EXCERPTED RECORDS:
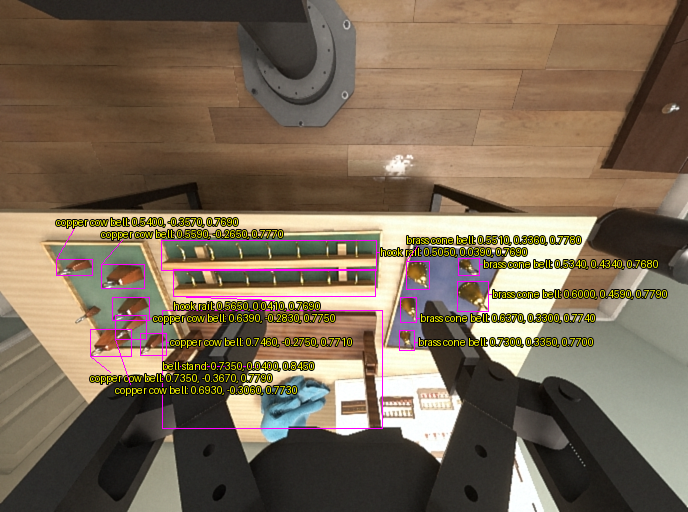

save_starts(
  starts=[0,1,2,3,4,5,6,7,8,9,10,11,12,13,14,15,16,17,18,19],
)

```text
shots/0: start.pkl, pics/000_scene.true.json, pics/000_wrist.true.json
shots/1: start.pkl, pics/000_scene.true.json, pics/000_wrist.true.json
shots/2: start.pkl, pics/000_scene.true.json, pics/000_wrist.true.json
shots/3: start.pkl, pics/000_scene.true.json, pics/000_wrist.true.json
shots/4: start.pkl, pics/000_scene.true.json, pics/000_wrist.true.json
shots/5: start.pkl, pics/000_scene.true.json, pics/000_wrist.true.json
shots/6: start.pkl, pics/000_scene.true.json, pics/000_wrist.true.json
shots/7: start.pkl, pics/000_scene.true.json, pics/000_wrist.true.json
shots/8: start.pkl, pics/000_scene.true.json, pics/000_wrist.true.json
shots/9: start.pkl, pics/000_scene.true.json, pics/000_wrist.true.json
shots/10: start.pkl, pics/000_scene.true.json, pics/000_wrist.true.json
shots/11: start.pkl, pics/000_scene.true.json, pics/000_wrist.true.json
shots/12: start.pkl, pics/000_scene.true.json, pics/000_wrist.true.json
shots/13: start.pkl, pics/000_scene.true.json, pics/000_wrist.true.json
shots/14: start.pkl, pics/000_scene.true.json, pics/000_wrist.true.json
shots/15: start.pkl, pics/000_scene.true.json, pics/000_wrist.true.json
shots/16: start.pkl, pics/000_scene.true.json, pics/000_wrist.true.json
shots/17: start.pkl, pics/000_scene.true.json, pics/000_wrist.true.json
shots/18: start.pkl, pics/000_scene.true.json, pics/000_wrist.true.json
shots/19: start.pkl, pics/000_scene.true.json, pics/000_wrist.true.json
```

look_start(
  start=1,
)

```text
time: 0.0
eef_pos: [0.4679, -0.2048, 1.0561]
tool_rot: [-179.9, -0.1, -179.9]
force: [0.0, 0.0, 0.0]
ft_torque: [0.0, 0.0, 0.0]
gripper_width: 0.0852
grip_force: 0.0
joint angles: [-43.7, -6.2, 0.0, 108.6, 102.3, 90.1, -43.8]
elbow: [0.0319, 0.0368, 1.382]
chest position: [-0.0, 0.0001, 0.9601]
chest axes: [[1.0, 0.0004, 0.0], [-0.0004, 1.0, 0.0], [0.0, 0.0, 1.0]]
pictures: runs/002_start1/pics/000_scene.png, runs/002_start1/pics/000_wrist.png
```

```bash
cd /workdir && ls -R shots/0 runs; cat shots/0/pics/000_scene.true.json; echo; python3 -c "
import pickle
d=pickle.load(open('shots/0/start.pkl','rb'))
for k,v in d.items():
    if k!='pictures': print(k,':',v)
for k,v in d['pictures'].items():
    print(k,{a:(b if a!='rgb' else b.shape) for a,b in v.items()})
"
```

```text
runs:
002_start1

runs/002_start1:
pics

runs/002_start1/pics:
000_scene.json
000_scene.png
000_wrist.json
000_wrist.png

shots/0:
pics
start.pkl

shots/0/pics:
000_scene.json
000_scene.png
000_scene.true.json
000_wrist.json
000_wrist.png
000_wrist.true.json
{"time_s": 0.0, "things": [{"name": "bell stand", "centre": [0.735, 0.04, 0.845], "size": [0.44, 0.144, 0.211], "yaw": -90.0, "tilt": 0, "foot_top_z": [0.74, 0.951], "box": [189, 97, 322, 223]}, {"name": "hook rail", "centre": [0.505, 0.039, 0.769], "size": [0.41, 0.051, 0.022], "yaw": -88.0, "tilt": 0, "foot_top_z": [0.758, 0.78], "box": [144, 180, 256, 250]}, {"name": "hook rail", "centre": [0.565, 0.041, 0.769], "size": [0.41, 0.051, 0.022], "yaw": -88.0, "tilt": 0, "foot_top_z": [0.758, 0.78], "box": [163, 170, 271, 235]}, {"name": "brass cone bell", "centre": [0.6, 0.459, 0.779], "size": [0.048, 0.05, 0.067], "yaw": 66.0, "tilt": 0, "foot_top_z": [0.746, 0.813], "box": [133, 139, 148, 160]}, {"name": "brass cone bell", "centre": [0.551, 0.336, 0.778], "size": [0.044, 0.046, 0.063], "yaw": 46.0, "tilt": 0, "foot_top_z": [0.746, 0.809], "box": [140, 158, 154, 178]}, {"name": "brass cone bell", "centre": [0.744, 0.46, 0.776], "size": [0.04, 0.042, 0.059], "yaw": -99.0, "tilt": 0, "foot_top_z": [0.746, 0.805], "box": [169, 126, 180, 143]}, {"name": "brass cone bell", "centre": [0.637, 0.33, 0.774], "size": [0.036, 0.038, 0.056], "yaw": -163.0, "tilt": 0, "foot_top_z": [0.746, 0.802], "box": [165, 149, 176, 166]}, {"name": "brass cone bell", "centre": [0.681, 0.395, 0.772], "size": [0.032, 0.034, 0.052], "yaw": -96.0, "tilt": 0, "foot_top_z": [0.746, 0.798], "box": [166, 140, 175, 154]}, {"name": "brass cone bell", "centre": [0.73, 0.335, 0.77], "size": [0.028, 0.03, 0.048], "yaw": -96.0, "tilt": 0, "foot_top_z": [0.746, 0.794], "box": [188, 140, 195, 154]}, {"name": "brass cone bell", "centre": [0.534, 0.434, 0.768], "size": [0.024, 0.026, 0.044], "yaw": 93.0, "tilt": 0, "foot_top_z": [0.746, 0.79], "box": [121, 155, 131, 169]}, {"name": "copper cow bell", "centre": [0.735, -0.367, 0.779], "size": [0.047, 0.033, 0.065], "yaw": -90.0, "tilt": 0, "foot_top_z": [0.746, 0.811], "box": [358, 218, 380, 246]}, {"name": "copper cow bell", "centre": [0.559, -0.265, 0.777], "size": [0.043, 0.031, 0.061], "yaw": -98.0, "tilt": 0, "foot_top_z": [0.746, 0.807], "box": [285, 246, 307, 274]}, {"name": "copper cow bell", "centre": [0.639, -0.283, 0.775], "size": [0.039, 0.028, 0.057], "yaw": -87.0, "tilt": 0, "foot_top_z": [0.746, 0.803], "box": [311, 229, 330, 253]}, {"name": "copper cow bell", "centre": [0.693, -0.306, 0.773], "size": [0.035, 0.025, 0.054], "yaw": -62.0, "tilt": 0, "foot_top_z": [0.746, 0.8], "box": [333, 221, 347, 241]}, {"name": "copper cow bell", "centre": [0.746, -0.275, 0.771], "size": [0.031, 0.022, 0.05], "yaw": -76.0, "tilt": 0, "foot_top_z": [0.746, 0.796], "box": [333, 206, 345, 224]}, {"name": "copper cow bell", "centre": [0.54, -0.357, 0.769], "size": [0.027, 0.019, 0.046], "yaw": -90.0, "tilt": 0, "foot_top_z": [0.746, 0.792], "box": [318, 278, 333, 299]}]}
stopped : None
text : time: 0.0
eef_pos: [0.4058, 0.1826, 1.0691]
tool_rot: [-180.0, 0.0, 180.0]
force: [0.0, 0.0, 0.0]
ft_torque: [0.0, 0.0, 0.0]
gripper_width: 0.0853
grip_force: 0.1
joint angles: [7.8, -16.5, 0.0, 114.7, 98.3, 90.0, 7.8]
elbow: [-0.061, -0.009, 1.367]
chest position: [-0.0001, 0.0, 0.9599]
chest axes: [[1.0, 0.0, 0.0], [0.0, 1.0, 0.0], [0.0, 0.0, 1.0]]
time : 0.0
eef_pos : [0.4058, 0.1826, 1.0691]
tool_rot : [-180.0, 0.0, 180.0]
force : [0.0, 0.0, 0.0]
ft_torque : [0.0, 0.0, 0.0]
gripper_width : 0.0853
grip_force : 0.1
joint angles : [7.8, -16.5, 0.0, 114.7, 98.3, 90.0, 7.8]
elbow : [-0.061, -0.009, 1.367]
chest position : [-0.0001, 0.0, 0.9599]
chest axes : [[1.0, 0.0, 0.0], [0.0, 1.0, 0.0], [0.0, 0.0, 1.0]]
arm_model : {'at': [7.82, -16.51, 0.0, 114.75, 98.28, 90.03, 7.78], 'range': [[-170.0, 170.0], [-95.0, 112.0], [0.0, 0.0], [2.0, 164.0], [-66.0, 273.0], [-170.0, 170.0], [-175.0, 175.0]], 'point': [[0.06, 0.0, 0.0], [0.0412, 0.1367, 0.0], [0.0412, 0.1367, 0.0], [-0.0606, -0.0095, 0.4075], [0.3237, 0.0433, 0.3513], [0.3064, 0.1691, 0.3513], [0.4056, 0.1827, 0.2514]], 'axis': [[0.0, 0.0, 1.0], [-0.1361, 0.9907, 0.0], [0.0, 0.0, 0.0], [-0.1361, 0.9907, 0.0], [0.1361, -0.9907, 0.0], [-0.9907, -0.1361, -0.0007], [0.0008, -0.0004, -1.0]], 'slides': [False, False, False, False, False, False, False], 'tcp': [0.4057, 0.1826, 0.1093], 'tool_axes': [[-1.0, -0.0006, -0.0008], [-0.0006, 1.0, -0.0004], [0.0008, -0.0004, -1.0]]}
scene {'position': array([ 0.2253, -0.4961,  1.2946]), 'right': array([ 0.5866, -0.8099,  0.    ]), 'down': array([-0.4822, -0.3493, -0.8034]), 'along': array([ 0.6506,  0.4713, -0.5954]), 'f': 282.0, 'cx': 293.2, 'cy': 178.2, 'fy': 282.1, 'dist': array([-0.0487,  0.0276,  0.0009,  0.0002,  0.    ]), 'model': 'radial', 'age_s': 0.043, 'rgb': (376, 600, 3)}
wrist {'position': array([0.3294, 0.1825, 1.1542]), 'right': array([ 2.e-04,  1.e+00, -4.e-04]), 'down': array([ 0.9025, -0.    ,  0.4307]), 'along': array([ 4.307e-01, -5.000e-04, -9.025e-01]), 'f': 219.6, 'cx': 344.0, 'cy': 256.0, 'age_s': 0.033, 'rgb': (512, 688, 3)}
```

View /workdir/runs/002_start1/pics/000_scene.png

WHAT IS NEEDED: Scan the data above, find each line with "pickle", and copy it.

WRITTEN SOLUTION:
import pickle
d=pickle.load(open('shots/0/start.pkl','rb'))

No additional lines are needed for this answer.